Aparat Bersatu Cegah Peredaran Rokok Ilegal
Klikwarta.com, Madiun - Upaya pemberantasan peredaran Barang Kena Cukai (BKC) ilegal terus dilakukan secara terpadu di wilayah Kabupaten Madiun. Anggota Koramil 0803-11/Geger bersama personel Polsek Geger dan Satpol PP Kabupaten Madiun mendampingi kegiatan Operasi Bersama BKC Ilegal yang dilaksanakan oleh Tim Satuan Tugas (Satgas) Bea Cukai Kabupaten Madiun di wilayah Kecamatan Geger, Kabupaten Madiun.
Kegiatan yang berlangsung pada hari ini tersebut merupakan bentuk sinergi lintas instansi dalam menekan peredaran rokok ilegal yang berpotensi merugikan negara dan mengganggu iklim usaha yang sehat. Operasi menyasar sejumlah titik yang diduga menjadi lokasi peredaran maupun penjualan produk hasil tembakau tanpa pita cukai resmi atau yang tidak sesuai ketentuan.
Danramil 0803-11/Geger, Kapten Inf Muslihin melalui anggotanya menjelaskan bahwa pendampingan dilakukan untuk memberikan dukungan keamanan dan kelancaran selama pelaksanaan operasi di lapangan. Kehadiran aparat TNI, Polri, dan Satpol PP juga bertujuan memastikan kegiatan berjalan tertib serta memberikan edukasi kepada masyarakat terkait pentingnya mematuhi aturan cukai.
“Operasi ini merupakan langkah nyata dalam mendukung program pemerintah untuk memberantas peredaran rokok ilegal. Selain menjaga ketertiban, kegiatan ini juga bertujuan meningkatkan kesadaran masyarakat agar tidak memperjualbelikan maupun mengonsumsi produk yang tidak memenuhi ketentuan perundang-undangan,” ujarnya.
Dalam pelaksanaannya, Tim Satgas Bea Cukai melakukan pemeriksaan terhadap sejumlah toko dan tempat usaha yang menjual produk hasil tembakau. Petugas memberikan sosialisasi kepada para pedagang mengenai ciri-ciri rokok legal serta konsekuensi hukum yang dapat dikenakan apabila terbukti memperdagangkan BKC ilegal.
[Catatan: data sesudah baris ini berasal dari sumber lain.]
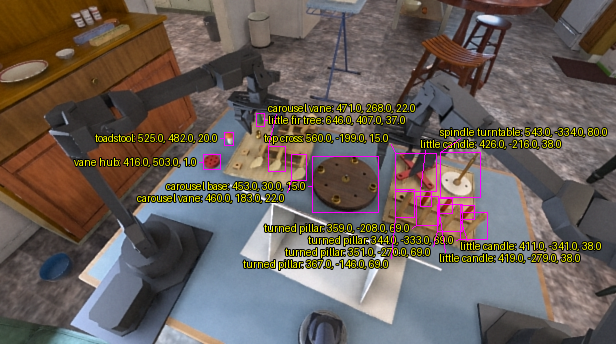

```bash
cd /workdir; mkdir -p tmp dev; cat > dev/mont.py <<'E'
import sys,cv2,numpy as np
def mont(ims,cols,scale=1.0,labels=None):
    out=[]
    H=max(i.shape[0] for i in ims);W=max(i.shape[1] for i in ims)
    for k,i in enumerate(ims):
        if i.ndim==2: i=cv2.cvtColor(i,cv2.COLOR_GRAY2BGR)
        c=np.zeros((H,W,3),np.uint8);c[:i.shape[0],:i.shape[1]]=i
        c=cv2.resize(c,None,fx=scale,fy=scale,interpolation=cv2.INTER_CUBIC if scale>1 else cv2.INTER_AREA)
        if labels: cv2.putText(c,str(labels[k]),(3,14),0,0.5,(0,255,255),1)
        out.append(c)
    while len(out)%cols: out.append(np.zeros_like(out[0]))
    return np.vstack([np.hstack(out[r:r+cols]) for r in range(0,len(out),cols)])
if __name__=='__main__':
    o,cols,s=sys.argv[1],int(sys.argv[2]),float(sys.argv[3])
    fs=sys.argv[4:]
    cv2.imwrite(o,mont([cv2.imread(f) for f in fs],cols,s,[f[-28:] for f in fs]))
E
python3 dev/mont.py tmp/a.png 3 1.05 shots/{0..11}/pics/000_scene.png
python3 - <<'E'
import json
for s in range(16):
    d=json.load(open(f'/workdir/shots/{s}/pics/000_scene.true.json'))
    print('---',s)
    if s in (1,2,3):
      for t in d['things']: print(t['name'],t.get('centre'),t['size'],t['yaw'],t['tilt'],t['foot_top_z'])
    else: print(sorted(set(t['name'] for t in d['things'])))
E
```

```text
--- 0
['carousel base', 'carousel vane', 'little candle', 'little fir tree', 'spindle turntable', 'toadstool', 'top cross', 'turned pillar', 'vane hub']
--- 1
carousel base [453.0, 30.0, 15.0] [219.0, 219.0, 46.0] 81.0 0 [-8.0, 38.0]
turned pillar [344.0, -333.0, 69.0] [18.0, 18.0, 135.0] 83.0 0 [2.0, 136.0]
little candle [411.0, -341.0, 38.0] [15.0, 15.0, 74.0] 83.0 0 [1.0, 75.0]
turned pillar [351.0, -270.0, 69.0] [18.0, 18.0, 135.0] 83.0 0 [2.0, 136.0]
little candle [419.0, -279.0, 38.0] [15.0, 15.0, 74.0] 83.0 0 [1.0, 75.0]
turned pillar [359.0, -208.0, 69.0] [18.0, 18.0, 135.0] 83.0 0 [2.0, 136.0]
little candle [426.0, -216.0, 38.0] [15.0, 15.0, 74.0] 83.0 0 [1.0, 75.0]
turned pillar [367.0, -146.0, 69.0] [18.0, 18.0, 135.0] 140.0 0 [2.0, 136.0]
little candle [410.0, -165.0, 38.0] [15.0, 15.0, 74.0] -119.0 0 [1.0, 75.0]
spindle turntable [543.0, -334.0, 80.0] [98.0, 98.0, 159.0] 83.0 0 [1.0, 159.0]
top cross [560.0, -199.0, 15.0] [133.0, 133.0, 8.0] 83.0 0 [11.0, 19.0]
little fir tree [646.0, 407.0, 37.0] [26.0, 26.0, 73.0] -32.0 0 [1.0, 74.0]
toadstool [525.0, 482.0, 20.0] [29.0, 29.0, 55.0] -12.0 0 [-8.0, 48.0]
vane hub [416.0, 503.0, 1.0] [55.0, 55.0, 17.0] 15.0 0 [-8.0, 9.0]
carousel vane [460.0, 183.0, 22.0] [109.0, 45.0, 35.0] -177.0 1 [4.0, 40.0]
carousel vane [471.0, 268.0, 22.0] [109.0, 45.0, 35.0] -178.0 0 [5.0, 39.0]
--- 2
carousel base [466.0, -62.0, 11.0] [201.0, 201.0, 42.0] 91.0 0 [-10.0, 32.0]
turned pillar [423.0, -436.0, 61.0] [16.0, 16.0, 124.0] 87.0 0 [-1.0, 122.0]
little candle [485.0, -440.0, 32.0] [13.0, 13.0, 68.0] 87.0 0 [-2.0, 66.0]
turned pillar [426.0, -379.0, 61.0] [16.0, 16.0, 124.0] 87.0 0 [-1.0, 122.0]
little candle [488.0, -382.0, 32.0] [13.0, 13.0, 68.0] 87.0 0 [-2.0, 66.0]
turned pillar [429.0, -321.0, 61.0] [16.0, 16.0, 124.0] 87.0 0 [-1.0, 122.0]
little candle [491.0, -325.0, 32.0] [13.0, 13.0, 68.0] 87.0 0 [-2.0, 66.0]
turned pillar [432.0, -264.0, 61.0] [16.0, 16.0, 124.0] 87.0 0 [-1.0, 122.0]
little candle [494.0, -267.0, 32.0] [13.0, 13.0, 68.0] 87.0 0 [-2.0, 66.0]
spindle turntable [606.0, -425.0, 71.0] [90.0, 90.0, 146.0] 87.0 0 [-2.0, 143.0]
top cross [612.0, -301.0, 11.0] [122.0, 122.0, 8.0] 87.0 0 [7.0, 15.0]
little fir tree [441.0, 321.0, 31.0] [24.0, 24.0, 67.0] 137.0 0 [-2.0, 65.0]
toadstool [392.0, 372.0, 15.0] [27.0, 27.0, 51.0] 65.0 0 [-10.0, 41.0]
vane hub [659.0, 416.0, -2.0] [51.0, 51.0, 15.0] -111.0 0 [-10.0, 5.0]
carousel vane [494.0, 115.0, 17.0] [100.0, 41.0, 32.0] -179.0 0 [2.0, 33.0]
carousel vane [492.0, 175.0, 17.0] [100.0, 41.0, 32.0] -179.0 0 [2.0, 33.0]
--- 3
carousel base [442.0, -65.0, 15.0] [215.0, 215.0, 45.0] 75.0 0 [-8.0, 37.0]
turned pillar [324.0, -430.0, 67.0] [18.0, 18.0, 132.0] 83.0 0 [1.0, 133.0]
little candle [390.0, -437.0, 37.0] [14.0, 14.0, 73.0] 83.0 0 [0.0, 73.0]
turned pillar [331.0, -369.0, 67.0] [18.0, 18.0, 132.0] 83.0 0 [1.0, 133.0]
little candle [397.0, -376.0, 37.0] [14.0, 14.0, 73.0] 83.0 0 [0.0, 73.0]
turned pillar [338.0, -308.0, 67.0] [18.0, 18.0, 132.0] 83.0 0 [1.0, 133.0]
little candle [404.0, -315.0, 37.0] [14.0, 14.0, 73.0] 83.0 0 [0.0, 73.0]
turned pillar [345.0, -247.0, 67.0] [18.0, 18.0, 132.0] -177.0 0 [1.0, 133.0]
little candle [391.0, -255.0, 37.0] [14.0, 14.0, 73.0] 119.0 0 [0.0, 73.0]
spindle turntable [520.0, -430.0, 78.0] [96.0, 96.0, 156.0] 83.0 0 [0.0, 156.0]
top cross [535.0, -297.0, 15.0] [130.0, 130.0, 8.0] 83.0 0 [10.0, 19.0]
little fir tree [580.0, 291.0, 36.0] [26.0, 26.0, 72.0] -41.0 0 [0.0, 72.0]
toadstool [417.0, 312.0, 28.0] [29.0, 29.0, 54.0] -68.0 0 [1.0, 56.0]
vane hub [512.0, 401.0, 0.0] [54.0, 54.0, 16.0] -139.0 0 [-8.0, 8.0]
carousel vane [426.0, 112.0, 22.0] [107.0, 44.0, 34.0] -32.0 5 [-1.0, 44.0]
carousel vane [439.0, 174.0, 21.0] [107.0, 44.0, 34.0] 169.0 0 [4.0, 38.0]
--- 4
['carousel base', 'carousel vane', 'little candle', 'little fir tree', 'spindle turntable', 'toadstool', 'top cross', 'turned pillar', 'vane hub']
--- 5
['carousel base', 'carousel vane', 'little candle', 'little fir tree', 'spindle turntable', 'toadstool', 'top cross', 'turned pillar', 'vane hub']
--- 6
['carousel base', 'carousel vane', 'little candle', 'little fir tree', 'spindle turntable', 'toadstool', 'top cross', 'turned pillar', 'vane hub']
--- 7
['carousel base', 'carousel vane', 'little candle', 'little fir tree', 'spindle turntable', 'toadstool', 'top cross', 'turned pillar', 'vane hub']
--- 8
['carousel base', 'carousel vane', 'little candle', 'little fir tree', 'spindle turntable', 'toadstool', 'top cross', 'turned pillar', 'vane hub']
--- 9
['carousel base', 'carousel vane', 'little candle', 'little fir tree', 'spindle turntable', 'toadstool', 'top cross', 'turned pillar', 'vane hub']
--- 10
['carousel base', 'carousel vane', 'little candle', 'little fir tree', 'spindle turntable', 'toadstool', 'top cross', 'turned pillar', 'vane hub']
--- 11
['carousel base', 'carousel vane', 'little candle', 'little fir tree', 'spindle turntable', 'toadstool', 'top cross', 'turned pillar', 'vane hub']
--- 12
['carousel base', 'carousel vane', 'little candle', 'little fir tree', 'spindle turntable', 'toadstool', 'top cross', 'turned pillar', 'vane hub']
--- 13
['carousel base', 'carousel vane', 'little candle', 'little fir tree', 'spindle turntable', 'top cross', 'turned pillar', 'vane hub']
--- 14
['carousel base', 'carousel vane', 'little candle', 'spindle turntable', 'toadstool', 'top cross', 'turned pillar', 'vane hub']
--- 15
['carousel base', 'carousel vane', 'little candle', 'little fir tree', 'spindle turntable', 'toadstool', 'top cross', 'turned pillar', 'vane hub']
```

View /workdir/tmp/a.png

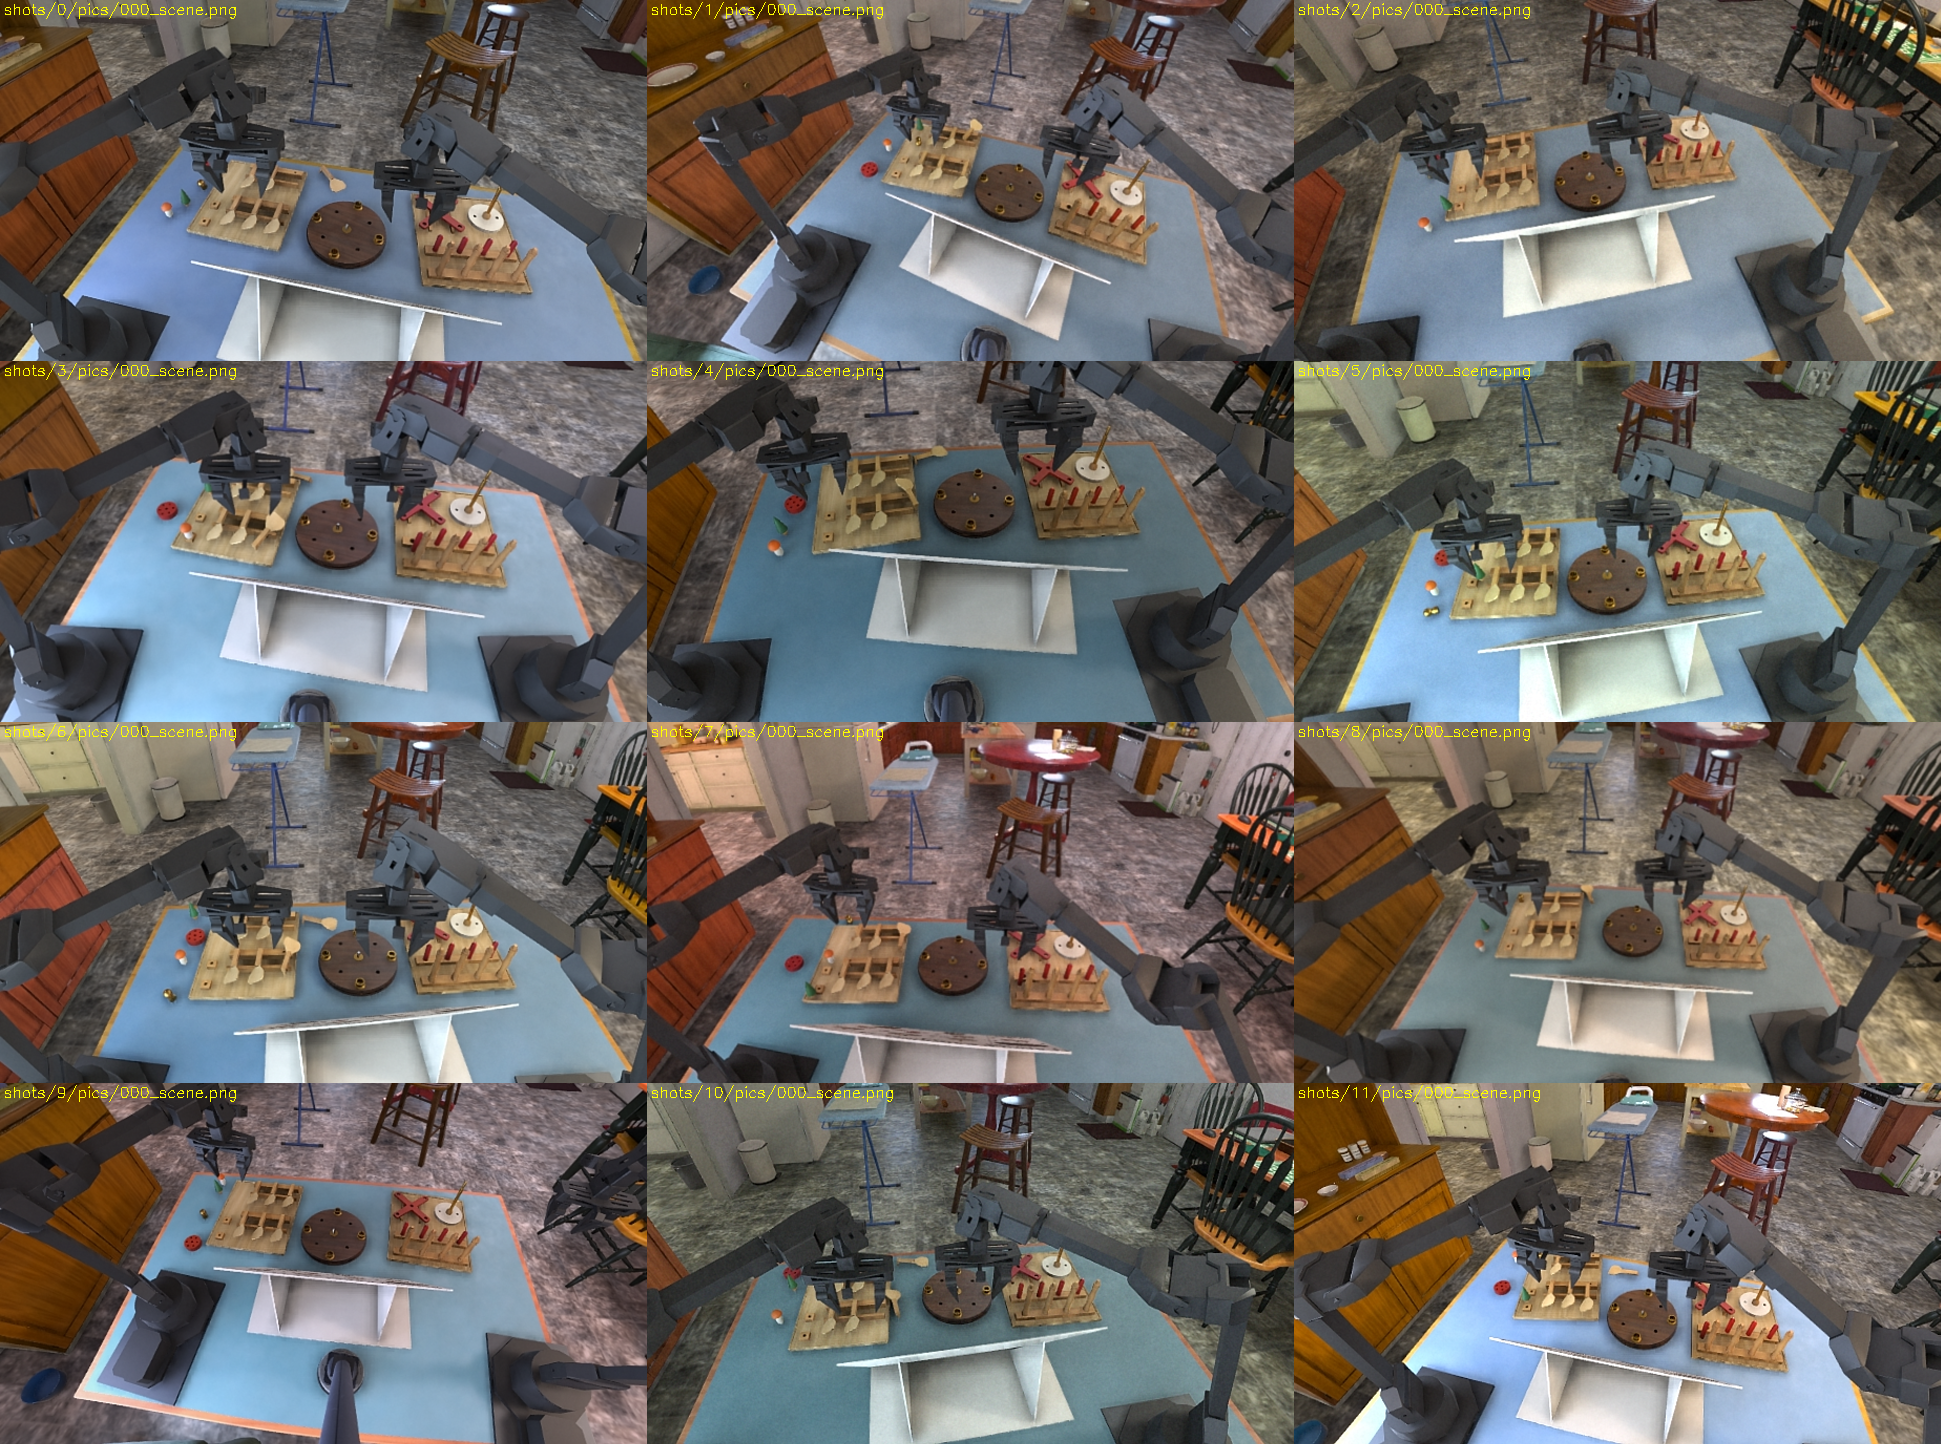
Melalui operasi gabungan ini, diharapkan peredaran rokok ilegal di wilayah Kecamatan Geger dapat diminimalkan sehingga penerimaan negara dari sektor cukai tetap terjaga dan masyarakat semakin memahami pentingnya mendukung produk yang legal dan sesuai aturan.
Kegiatan berlangsung dengan aman, tertib, dan mendapat dukungan dari masyarakat setempat sebagai bentuk komitmen bersama dalam menciptakan lingkungan yang taat hukum dan bebas dari peredaran barang kena cukai ilegal.